Mrs Ketteridge, through her husband, had known Mr Dean for about 30 years. He was a business contact of her husband’s. She was a straightforward and genuine witness who nevertheless looked back at Mr Dean’s family home and equestrian business in its heyday of late 1989 to mid 1990 ‘through rose-tinted spectacles’. One example of this was her highly favourable commentary on the quality of the building work at the house, a substantial part of which Mr Dean had, as I understand, undertaken himself, in marked contrast to the several professional observers who commented to the opposite effect, i.e. on its poor quality. Oral evidence proved important to explain or put in context passages from the admissible parts of her witness statement. Subject as aforesaid, her evidence from recollection was genuine, and generally reliable.
Mr Mullucks FRICS was involved with the property over a period in excess of eight years, between about late 1990 and 1999. He impressed me as a straightforward witness who was not afraid to speak about matters in direct terms. As Mr Walsh chose to ask him about some matters in the nature of professional opinion during cross-examination, I should also record that he impressed me in that regard as well, and in particular had a clear appreciation of the significance of the occupancy condition with regard to the property’s value. He was not afraid to recognise matters about which some witnesses might have been defensive, for example, the inaccuracy in factual assertions, no doubt honestly made, in his letters to the local planning authority in January 1999. Again, his evidence from recollection was genuine and generally reliable. He was, however, wrong in his recollection of the total stabling capacity of the property when he first saw it. That may be explained by his not being aware that the so-called ‘barn’ was capable of accommodating over 20 horses.
Mr Ambridge, an experienced estate agent, albeit without formal qualifications, had worked as such since 1985. He worked for GE Sworders in Bishop Stortford from that year until they were taken over by Savilles in the year 2000. He remained with Savilles for a few years before transferring to the firm of Fine & Country, where he is now. He had considerable knowledge of the housing market in the Bishop Stortford area given the period of time he had worked there. He had a quieter of manner than Mr Mullucks. Little of what he said was factually controversial in any event. His evidence from recollection was genuine and reliable.

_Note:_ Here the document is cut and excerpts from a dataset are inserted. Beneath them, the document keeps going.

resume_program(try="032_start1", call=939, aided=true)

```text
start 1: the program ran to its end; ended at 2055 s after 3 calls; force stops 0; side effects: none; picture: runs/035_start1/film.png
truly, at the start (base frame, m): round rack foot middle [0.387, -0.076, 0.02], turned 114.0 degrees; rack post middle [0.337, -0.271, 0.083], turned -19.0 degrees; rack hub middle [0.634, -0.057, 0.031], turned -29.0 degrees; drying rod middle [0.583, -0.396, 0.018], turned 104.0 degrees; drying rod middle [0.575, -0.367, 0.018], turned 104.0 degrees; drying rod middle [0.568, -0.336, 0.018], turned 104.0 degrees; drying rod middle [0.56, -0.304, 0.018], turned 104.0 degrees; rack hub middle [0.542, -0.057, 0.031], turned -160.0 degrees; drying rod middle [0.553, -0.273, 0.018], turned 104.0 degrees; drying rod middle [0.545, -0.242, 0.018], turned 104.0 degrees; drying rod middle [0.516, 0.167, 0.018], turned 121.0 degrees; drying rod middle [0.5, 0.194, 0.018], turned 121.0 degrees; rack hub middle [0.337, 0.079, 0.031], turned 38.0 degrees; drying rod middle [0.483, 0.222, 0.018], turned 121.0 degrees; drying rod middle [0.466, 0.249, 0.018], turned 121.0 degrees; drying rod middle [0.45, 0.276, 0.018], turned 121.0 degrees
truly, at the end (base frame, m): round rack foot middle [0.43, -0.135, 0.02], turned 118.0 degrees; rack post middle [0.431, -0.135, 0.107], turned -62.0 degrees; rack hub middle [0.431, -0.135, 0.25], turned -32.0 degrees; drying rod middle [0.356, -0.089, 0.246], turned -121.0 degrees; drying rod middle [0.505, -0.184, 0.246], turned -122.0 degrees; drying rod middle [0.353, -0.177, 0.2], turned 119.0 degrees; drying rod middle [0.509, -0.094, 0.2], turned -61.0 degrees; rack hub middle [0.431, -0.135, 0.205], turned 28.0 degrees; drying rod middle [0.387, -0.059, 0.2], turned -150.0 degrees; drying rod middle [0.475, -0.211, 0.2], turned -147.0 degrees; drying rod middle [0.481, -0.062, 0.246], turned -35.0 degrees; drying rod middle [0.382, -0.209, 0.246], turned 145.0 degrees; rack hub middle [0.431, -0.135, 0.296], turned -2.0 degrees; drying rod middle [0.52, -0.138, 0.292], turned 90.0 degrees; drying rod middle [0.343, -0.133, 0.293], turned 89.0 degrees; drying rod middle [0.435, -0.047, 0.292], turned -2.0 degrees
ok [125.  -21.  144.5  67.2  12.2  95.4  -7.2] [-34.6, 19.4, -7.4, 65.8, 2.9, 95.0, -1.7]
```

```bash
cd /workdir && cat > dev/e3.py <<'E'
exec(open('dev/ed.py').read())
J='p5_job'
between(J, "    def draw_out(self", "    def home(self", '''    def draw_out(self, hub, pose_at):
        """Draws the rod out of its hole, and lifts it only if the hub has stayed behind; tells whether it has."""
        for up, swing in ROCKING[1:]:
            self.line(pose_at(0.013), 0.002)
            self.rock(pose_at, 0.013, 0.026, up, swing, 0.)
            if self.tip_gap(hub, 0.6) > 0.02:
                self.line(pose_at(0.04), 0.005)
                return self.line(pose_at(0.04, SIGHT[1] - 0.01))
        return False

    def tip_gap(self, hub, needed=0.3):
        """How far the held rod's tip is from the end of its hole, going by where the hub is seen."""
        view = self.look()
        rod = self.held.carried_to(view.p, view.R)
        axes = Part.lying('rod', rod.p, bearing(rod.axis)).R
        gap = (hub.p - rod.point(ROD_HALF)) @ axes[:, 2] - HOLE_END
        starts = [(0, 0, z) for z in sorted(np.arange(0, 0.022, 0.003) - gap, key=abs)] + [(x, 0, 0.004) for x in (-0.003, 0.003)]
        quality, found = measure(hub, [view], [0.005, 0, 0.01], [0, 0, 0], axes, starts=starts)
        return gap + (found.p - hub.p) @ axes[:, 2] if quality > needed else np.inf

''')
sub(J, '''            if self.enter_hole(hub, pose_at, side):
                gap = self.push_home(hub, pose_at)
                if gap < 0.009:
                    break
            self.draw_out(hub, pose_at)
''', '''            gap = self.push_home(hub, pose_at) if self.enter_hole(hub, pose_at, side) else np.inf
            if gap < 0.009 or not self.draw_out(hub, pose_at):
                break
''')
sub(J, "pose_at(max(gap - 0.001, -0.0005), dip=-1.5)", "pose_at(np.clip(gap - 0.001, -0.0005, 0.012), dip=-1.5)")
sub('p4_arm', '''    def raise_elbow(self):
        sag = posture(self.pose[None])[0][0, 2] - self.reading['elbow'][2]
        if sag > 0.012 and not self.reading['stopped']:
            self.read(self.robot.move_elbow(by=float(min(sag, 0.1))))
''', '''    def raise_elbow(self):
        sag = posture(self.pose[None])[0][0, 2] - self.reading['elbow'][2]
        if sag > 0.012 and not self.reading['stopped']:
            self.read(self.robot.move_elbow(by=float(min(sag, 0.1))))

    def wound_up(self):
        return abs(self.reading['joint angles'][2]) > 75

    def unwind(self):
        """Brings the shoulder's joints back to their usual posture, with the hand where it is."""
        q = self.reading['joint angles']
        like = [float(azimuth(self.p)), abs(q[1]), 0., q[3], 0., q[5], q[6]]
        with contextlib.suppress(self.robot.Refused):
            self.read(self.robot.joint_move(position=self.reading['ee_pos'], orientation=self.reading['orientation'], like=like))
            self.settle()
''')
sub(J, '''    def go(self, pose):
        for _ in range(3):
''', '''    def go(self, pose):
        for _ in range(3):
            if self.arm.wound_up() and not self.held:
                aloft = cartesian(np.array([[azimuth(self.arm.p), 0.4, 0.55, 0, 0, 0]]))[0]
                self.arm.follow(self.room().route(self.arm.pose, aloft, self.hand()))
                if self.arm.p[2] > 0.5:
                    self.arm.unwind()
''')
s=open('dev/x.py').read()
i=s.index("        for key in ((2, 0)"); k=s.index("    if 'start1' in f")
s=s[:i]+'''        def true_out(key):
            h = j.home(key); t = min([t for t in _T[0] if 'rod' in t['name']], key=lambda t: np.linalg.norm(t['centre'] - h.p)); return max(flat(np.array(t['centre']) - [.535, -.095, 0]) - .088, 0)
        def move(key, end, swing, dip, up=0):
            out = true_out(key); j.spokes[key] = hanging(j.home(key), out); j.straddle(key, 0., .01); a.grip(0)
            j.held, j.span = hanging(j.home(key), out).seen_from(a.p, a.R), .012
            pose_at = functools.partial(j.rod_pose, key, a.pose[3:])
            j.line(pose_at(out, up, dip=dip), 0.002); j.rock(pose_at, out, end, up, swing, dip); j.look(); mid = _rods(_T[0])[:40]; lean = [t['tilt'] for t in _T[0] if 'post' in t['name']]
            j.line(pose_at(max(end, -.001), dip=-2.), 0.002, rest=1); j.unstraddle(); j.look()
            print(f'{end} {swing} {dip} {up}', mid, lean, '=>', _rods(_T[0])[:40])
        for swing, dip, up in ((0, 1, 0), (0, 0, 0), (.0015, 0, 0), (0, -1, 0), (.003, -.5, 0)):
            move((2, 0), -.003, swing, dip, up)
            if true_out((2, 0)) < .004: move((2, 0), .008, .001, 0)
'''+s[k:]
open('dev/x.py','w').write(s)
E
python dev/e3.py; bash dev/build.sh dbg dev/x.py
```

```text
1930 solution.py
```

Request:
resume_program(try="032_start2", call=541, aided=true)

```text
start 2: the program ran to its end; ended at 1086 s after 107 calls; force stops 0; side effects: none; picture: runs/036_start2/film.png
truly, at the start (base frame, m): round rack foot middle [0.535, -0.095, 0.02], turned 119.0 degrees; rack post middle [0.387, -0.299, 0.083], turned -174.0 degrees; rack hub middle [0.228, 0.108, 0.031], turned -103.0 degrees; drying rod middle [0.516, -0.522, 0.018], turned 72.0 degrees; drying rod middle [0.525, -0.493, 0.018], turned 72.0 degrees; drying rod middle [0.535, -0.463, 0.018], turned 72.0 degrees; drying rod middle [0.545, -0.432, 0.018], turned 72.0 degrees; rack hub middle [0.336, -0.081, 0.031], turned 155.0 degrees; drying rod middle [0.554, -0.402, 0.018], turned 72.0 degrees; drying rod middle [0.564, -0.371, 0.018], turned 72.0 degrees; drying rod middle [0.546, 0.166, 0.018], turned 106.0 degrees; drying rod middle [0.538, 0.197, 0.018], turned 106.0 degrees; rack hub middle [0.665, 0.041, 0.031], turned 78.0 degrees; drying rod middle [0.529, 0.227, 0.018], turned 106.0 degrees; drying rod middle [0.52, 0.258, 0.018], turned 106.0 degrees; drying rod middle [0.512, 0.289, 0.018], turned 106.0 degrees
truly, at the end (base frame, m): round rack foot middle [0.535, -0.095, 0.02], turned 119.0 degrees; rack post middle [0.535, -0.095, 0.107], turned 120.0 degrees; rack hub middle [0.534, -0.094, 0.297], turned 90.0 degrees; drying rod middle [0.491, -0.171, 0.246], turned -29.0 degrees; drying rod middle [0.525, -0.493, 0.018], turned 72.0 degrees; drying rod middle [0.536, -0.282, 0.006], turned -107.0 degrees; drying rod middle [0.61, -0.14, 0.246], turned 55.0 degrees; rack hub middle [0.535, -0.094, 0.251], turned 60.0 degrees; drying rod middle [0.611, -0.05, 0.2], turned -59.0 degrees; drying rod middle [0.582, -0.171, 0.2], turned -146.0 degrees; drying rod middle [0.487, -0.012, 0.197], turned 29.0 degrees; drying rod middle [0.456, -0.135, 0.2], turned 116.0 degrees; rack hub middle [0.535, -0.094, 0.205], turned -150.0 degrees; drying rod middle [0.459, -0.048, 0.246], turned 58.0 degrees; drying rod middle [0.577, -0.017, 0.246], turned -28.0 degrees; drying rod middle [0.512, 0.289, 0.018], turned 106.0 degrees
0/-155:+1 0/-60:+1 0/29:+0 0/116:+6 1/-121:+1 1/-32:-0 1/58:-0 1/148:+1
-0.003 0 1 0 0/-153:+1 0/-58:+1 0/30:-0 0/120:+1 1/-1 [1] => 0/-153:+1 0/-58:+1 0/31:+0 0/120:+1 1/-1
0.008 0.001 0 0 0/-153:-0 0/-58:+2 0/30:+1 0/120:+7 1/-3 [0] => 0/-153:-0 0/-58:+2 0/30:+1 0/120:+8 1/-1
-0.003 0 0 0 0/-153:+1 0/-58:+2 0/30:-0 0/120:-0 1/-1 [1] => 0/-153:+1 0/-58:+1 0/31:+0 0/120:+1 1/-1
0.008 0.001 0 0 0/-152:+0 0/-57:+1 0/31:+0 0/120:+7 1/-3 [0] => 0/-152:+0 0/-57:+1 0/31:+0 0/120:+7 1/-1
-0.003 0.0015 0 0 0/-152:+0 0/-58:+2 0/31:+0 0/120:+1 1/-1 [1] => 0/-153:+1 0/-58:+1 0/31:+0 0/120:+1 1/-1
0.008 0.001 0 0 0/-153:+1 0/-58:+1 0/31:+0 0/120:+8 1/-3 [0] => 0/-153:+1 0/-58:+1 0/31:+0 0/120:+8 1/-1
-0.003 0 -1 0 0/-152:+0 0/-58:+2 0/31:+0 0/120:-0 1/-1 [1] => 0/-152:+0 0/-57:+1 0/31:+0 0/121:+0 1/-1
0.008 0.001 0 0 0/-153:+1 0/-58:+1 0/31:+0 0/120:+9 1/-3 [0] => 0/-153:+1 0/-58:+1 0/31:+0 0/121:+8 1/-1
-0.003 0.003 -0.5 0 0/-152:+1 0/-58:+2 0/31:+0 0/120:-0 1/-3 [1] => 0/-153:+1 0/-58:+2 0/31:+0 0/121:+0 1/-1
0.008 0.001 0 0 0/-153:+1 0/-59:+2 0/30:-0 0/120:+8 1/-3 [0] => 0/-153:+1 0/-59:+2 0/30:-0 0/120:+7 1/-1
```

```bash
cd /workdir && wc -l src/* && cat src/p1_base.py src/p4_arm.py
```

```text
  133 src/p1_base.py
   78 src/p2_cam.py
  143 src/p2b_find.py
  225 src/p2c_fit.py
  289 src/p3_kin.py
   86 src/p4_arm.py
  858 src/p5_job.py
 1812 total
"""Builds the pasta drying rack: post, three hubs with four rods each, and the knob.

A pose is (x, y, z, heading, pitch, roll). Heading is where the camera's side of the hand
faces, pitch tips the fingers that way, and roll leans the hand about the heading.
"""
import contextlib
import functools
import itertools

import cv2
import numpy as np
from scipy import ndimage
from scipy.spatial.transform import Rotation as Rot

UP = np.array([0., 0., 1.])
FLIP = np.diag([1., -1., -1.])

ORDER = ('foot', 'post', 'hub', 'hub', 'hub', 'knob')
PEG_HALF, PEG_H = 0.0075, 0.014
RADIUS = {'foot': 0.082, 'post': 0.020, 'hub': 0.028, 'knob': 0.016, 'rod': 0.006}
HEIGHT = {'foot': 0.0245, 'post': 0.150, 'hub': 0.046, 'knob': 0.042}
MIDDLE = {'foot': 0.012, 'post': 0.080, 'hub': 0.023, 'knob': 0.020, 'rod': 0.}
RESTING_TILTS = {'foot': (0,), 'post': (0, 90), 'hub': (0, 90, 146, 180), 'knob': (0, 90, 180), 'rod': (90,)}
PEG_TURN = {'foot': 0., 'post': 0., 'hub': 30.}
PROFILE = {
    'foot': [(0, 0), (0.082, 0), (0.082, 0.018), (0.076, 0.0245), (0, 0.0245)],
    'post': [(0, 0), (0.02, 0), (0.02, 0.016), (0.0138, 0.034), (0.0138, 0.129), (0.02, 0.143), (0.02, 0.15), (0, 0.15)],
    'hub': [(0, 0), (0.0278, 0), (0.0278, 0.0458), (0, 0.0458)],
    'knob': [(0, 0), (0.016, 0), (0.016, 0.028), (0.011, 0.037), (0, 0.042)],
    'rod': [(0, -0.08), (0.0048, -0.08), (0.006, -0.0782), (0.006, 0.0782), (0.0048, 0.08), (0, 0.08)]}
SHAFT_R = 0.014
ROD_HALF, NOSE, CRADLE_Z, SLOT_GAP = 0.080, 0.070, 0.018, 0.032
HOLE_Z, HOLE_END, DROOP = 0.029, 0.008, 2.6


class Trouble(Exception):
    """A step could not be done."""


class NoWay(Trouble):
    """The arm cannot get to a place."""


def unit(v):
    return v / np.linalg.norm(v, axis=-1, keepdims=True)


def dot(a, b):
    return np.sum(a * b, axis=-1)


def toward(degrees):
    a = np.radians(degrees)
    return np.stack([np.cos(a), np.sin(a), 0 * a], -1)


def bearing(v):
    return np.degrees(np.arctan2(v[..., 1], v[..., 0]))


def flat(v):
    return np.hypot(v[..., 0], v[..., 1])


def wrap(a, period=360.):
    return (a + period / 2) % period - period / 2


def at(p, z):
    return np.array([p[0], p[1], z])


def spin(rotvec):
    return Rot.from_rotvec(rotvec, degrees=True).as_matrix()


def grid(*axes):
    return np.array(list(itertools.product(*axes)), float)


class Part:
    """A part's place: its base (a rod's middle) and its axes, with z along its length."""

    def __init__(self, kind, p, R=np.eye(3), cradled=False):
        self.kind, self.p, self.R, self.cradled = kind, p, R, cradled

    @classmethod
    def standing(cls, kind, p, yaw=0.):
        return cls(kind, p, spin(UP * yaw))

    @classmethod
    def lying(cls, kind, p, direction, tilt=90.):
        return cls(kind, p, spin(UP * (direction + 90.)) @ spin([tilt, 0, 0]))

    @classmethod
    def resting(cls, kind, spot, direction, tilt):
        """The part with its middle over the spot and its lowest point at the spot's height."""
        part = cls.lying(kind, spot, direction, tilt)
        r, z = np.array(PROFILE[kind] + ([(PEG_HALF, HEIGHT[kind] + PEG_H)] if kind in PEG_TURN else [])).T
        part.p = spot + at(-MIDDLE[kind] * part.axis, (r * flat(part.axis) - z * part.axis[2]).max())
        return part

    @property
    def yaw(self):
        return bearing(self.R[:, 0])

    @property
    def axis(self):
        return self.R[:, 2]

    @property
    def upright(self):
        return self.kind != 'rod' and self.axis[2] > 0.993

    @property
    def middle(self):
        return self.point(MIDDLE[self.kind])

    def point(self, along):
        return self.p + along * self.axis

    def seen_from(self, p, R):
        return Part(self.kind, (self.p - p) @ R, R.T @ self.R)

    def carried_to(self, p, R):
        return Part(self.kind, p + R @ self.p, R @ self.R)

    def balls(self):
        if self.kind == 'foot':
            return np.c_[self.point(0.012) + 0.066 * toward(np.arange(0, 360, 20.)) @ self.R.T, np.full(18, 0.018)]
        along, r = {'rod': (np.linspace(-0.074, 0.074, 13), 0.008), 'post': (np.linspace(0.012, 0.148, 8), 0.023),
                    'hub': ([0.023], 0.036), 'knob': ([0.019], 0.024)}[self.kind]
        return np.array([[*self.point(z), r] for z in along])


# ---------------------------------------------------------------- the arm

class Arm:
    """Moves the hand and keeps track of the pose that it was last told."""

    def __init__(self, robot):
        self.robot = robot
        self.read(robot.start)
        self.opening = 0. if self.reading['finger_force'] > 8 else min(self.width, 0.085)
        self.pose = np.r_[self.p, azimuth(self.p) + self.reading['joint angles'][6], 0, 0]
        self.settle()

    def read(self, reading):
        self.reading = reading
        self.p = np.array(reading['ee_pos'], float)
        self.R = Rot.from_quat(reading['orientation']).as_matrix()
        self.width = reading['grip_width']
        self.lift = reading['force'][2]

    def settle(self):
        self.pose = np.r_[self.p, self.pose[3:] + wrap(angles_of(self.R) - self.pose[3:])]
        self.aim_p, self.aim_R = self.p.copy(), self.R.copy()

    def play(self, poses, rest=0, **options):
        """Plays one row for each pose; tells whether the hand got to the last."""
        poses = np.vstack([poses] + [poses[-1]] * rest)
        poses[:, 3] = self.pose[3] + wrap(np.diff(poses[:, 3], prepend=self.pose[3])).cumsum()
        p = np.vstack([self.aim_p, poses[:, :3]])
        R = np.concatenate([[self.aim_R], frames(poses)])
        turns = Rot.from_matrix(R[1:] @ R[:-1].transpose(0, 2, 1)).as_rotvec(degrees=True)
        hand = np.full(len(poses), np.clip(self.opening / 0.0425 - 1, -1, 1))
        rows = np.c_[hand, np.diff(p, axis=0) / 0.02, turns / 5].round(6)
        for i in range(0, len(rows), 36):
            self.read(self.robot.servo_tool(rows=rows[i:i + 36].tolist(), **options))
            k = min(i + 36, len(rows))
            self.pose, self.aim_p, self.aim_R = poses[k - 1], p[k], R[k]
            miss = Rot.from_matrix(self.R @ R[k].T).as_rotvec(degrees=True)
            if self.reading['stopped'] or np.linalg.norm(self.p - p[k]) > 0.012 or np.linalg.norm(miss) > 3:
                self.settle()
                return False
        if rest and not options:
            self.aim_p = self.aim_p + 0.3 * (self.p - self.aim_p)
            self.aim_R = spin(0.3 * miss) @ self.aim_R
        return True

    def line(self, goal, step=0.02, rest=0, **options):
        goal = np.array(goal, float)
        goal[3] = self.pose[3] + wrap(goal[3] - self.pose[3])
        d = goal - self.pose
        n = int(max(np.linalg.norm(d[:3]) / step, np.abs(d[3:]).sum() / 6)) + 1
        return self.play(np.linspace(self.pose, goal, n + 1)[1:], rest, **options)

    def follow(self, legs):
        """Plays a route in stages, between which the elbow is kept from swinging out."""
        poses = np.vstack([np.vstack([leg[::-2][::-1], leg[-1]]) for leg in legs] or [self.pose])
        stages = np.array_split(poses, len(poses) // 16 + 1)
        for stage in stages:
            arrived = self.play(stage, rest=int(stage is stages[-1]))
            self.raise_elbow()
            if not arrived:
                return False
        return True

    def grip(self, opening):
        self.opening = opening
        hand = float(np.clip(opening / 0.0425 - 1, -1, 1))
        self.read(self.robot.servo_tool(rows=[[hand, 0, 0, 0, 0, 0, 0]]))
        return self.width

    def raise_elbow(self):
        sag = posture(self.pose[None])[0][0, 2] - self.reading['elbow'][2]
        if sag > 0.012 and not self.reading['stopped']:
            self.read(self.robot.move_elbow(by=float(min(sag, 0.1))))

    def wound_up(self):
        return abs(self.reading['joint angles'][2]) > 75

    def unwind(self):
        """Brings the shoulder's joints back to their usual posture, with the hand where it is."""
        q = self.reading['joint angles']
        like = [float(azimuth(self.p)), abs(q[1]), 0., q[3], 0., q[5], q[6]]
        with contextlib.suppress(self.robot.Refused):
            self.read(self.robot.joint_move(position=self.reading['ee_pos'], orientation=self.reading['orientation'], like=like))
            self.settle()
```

Mr Livesley is a solicitor who was admitted in 1981 and has been a partner in Birkett Long since 1984. He took over conduct of this matter and related matters on behalf of the Woolwich in or about May 1995. As I put it at trial, intending neither disrespect nor implied criticism, he offered himself up, in large part, as a vehicle for the convenient presentation of evidence which is contained in paperwork originating over a number of years and located on a number of different files. He also answered questions from Mr Walsh with regard to his client’s approach to the matter at various stages. Little in what he said was controversial, and both his witness statement and his oral evidence appeared to me to give a fair and objective account of the underlying material from which it was drawn. I am grateful to him for it.
The expert witnesses.
Mr John Smith FRICS was between 1990 and 1999 the sole principal of John Grant Smith & Co, a firm operating in Stansted, Essex. He became Managing Director of Hanover Report based in Bishop Stortford in 1998, dealing with specialist valuations across a range of commercial business premises, and subsequently held senior positions with Pinder Specialist Business Valuers, Countrywide Commercial, and Dedman Professional, based in Southend on Sea. More recently he has been appointed head of general practice for The Livermore Partnership. He has experience in agency work, albeit - as he emphasised – only in the residential sector. Since the dates I have mentioned, he has specialised in valuation work including in particular commercial valuation work.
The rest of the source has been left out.